I think it's fair to say that 99-44/100% of the participants in any battle are reluctant participants.

Carr is not, in my opinion, "a witness whose testimony coincides with the testimony and reports of others." His testimony is that of a pretender who read about others' accounts and adopted them as his own. He is a real xxxx and a fake war hero.

Duke, save your revolusion for real liers and fake war heroes. ... Find me an obit for Carr and you will answer most if not all of the outstanding questions.

You don't believe Carr, I do. What's the beef? ...

And most prosecutors believe that Lee Oswald killed Jack Kennedy alone and unaided. You don't. What's the beef? Let dead dogs lie.
... I don't think Carr is proof of conspiracy or proof of anything, he's just another witness whose testimony coincides with the testimony and reports of others that gives us a more clear, rather than muddied, idea of what went on at Dealey Plaza.
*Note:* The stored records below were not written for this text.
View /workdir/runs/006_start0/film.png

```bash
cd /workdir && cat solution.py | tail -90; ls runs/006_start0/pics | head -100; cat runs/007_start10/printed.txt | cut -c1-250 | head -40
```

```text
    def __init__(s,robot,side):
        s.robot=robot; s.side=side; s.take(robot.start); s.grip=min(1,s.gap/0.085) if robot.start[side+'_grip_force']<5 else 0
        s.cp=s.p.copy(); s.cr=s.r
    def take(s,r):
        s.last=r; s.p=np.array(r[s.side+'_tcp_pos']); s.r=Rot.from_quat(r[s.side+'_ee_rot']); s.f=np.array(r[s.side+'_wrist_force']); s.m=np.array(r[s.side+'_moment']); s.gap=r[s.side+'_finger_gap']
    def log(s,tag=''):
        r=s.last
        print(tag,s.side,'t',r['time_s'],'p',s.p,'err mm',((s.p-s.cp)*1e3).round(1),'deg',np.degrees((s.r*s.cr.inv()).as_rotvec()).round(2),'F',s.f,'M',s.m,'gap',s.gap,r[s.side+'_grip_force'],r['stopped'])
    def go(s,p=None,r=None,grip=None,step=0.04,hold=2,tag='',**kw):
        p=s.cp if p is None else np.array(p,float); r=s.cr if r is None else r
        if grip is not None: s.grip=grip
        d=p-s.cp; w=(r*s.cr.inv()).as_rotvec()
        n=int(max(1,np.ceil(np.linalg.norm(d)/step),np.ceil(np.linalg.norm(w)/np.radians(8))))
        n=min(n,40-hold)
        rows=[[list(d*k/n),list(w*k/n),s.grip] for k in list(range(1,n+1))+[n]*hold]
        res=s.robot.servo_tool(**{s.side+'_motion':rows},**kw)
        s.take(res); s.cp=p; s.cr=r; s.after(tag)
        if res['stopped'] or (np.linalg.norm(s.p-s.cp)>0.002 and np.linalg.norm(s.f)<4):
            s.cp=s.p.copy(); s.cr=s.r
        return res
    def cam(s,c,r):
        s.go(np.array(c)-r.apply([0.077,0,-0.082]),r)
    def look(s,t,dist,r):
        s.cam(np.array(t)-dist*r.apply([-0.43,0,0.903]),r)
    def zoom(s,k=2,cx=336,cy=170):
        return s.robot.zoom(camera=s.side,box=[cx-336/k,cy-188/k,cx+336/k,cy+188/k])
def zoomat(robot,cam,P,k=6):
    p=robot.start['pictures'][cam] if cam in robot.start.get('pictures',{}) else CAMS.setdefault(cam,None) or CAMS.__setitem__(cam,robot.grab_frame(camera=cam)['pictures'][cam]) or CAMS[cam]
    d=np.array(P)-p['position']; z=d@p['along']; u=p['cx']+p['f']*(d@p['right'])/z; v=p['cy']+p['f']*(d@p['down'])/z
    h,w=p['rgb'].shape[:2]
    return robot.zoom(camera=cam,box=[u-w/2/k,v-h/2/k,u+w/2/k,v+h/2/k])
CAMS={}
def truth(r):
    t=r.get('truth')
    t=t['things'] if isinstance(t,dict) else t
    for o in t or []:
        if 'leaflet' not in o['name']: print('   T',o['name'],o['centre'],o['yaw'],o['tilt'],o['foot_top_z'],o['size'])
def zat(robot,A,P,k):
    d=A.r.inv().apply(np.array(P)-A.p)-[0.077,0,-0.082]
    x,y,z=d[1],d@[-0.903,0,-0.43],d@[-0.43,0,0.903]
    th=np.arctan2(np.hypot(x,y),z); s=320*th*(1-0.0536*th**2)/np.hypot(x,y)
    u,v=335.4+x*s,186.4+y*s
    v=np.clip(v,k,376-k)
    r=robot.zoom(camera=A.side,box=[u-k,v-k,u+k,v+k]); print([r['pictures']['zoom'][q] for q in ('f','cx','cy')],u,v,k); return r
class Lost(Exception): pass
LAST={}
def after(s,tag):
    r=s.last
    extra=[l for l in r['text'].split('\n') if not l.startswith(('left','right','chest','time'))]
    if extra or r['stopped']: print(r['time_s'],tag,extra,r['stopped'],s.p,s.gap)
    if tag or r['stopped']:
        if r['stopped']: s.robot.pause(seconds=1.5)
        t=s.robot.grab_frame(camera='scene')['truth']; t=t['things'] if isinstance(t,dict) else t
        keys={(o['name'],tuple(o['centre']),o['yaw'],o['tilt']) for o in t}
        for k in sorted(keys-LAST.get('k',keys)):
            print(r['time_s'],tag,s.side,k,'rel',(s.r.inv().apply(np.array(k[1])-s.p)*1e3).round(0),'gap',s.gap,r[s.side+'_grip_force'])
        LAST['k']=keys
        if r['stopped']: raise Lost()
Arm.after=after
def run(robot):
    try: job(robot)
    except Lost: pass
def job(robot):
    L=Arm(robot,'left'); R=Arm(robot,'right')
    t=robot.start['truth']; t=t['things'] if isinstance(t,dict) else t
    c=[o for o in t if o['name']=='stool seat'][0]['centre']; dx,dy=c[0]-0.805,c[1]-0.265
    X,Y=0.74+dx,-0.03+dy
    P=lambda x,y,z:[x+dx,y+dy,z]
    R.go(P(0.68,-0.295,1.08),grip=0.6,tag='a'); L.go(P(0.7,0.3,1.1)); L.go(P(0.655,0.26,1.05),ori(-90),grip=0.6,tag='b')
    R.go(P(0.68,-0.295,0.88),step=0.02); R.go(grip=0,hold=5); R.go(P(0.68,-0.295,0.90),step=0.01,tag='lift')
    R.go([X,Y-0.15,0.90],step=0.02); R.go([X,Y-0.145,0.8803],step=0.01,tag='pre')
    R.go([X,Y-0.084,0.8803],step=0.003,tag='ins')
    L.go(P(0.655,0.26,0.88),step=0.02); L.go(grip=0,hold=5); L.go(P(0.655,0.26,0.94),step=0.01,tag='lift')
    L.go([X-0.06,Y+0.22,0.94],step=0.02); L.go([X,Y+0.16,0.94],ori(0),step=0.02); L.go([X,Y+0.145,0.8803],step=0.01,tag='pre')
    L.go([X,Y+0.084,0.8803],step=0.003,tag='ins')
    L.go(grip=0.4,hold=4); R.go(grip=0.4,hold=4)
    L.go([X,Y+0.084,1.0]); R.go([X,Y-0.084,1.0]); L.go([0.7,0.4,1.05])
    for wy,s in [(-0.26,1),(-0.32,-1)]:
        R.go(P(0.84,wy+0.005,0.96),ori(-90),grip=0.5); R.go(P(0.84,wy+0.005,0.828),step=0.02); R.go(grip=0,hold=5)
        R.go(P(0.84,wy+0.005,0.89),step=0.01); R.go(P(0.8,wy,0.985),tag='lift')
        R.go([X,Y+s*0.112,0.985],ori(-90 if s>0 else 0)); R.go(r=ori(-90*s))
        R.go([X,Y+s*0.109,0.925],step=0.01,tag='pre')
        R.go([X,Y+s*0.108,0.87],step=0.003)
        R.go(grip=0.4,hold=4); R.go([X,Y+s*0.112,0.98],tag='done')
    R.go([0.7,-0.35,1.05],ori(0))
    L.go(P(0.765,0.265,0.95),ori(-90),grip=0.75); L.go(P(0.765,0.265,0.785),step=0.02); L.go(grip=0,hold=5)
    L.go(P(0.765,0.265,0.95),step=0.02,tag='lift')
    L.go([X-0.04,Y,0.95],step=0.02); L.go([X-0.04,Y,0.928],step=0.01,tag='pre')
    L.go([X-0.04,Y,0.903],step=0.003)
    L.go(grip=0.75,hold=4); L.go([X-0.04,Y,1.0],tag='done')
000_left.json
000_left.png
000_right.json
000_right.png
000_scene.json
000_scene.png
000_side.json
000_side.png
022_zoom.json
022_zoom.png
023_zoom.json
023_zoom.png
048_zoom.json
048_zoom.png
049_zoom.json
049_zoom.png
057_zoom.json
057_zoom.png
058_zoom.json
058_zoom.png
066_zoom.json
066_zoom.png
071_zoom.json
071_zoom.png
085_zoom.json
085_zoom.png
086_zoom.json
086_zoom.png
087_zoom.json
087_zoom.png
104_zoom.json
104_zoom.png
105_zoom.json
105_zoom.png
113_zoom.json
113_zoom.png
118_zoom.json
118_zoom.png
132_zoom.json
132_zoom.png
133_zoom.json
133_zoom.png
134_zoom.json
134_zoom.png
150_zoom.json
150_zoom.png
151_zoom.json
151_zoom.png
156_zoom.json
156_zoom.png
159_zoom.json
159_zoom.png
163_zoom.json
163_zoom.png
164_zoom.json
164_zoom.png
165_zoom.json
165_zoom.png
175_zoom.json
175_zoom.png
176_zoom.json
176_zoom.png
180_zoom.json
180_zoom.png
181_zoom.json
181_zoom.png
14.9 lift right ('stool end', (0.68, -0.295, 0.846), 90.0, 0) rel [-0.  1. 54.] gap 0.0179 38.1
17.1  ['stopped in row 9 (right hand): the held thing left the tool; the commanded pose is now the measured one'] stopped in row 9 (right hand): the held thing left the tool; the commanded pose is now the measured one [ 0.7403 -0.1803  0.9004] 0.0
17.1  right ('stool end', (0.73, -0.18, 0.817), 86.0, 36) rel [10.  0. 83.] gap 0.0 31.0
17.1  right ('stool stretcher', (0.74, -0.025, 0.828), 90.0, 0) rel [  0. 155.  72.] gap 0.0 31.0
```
Carr is almost like the Morreman in the Street issue. The more you study it and microanayzie it, the less you really know about who assassinated JFK and why. You are pursuing answers to questions that don't really tell you anything important. ...

I am neither a Conspiracy Theorists who has a theory to propose or a LNer, I am reviewing all the available evidence to determine if it is worthwhile and admissible to a grand jury proceeding, whether it leads to new evidence or witnesses, and to try to locate living witnesses who can be called to testify before a Congressional Hearing on the JFK Act records or a Federal Grand Jury investigation into the assassination.

Carr is dead and can no longer testify, but his statements are admissible to a grand jury as hearsay, but not at a trail if the grand jury votes to indict anyone.

The only use of Carr's testimony would be to establish the fact that there are other suspects besides Lee Harvey Oswald, whose statements are also admissible as grand jury evidence, but not at a trial.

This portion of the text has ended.